Она уже начинала думать, что наступило самое счастливое время ее жизни. Вильгельм постепенно приближал ее к себе, позволял принимать участие в государственных делах; она знала обо всем происходящем в Англии, и они каждый день обсуждали вести, приходившие оттуда. Ах, как ей хотелось, чтобы в этих разговорах не так часто упоминалось имя ее отца и чтобы от нее не требовали презрения к нему! Однако, слыша рассказы о его бесчисленных глупостях и просчетах, она поневоле приходила к мысли о том, что он заслуживает такого отношения со стороны своей дочери.

Мария подружилась с Генриеттой. Монмуту это было приятно. Он говорил, что давность их связи скорее свидетельствует о его мужском постоянстве, чем о супружеской неверности, и хотя Мария любила герцогиню Монмутскую, она не могла не признать достоинств его любовницы; Генриетта была уже не фривольной девочкой, когда-то танцевавшей в Каллисте, а серьезной, зрелой женщиной, знававшей все желания Монмута и решившейся провести с ним всю оставшуюся жизнь. Генриетта питала к нему почти такие же чувства, какие Мария питала к Вильгельму.

Да и сам Джемми, энергичный, неунывающий – кто же, исключая принца, мог не заразиться его жизнерадостностью? Какие бы события ни надвигались на Англию, он всегда находил время от души повеселиться. Танцевал он лучше любого придворного, а Марию любил еще с ее детства.

От его красоты и мужской грации у нее порой захватывало дух; видя его с Генриеттой, она всякий раз думала о небывалом счастье, выпавшем этой женщине. Ей становилось скучно без тех вечеров, когда Джемми учил ее новым танцам.

– А помнишь Ричмонд? – как-то спросила она. Он улыбнулся. Затем сказал:

– Никогда не забуду, как мы там танцевали.

И вновь она поймала себя на том, что мысленно сравнивала Джемми и Вильгельма. Ей сразу расхотелось танцевать.

Просто они слишком разные люди, уверяла она себя чуть позже. Каждый из них по-своему привлекателен.

И если уж судить строго: Вильгельм – человек идеи.
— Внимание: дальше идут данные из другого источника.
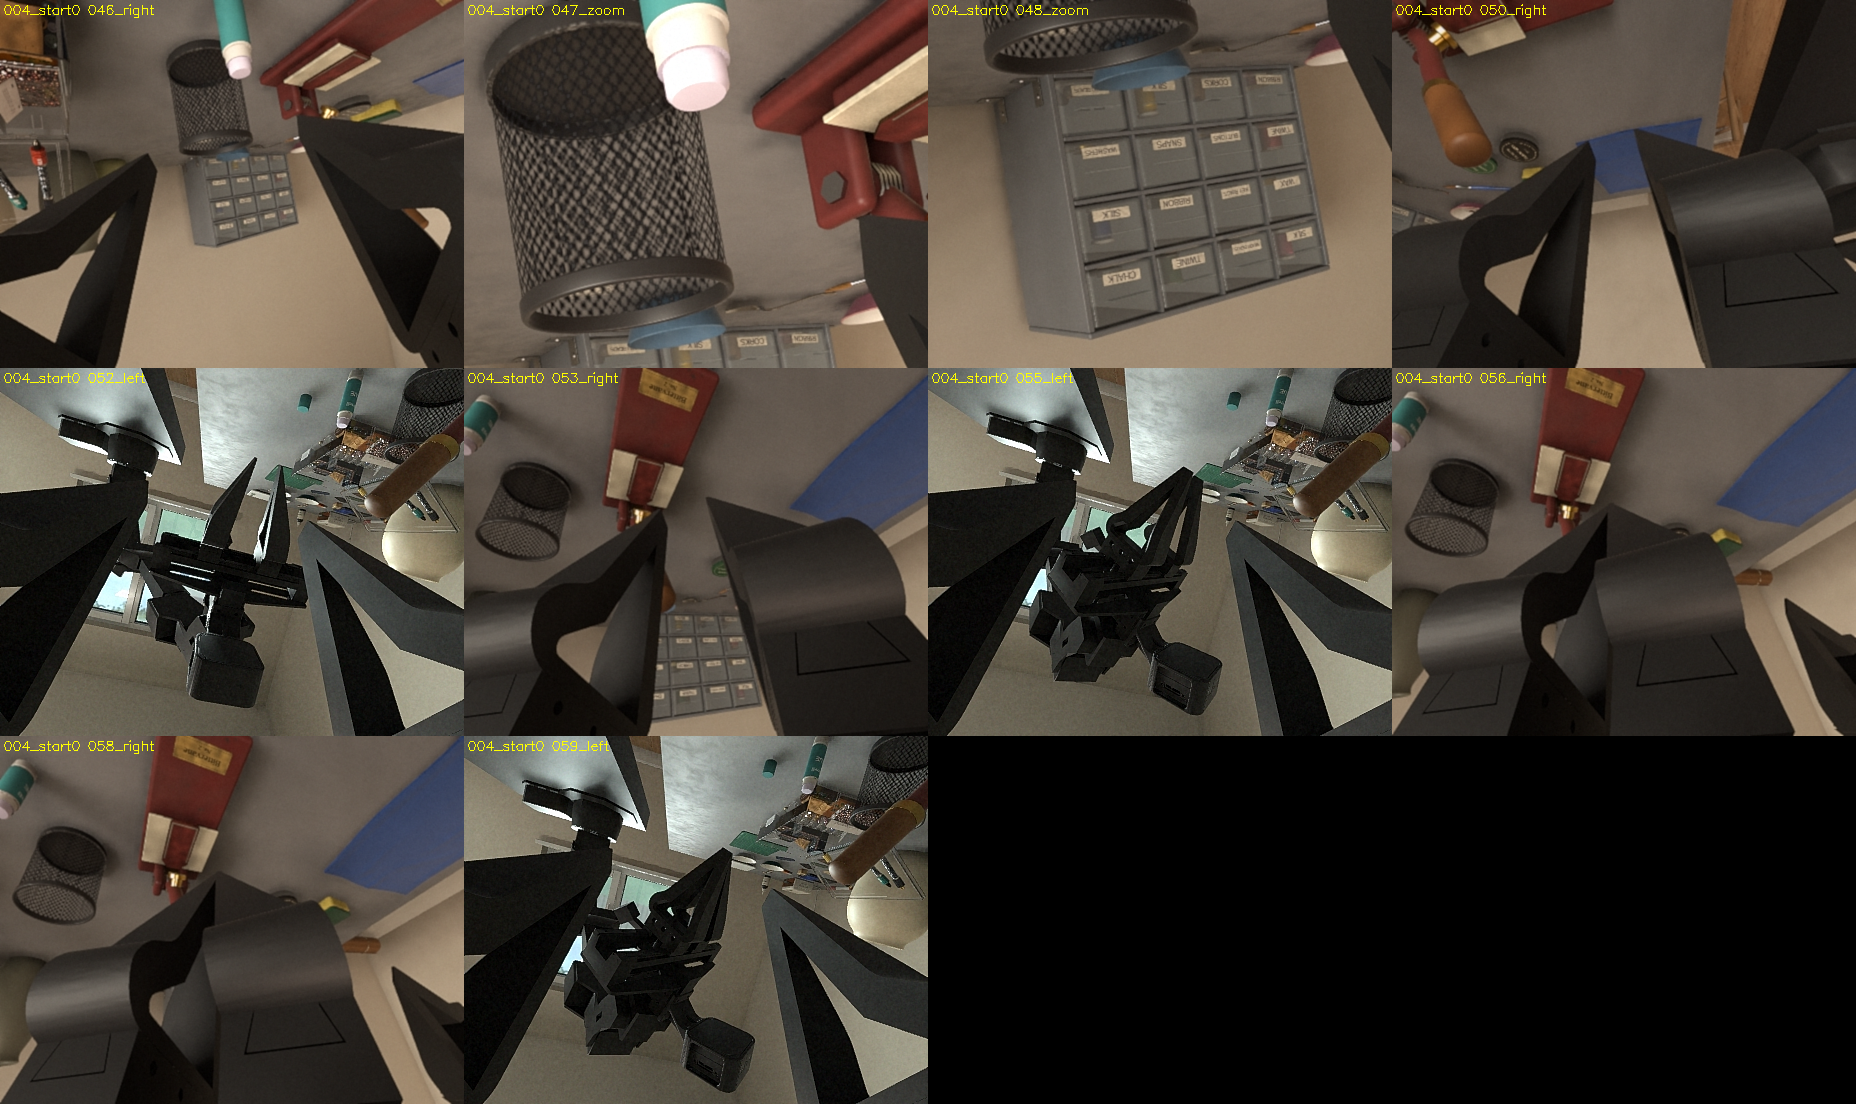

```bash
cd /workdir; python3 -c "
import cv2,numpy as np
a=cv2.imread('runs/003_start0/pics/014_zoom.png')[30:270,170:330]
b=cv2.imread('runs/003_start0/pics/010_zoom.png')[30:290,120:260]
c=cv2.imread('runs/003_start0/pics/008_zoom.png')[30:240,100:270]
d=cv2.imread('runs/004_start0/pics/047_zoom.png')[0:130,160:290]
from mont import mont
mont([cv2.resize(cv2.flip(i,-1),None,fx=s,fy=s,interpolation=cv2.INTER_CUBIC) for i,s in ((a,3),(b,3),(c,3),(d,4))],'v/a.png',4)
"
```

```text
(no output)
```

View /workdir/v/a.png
Он бы никогда не пошел на те авантюры, в которые столько раз был вовлечен Джемми. Юные годы Джемми провел бурно, Вильгельм – незаметно. Джемми был красив и обаятелен, но Вильгельм был прирожденным правителем.

Она думала о буйном прошлом Монмута – о том, как король вновь и вновь спасал его от позора и катастрофы. Вспомнила несчастную Элеонору Нидхем, которая покинула столицу, потому что собиралась родить ребенка от него, Джемми. Теперь у нее было пятеро детей; у герцогини – шестеро, а у Генриетты – двое. Всего тринадцать. А у нее самой – ни одного. Увы, в этом смысле она при всем желании не могла сравнивать Джемми и Вильгельма.

Правда, была еще Елизавета Вилльерс… Она закрывала глаза на эту связь. С Елизаветой они встречались довольно часто, но Мария внушила себе мысль том, что все беды уже позади.

Вильгельм был слишком занят своими делами; на любовницу у него просто не хватало времени. Следовательно, все позади. И лучше не вспоминать о том, что было.

 

Приезд Монмута разогнал скуку гаагского двора; изменил он и жизнь самой Марии. Порой она даже задавалась вопросом, сможет ли когда-нибудь вернуться к будням, еще недавно казавшимся такими привычными.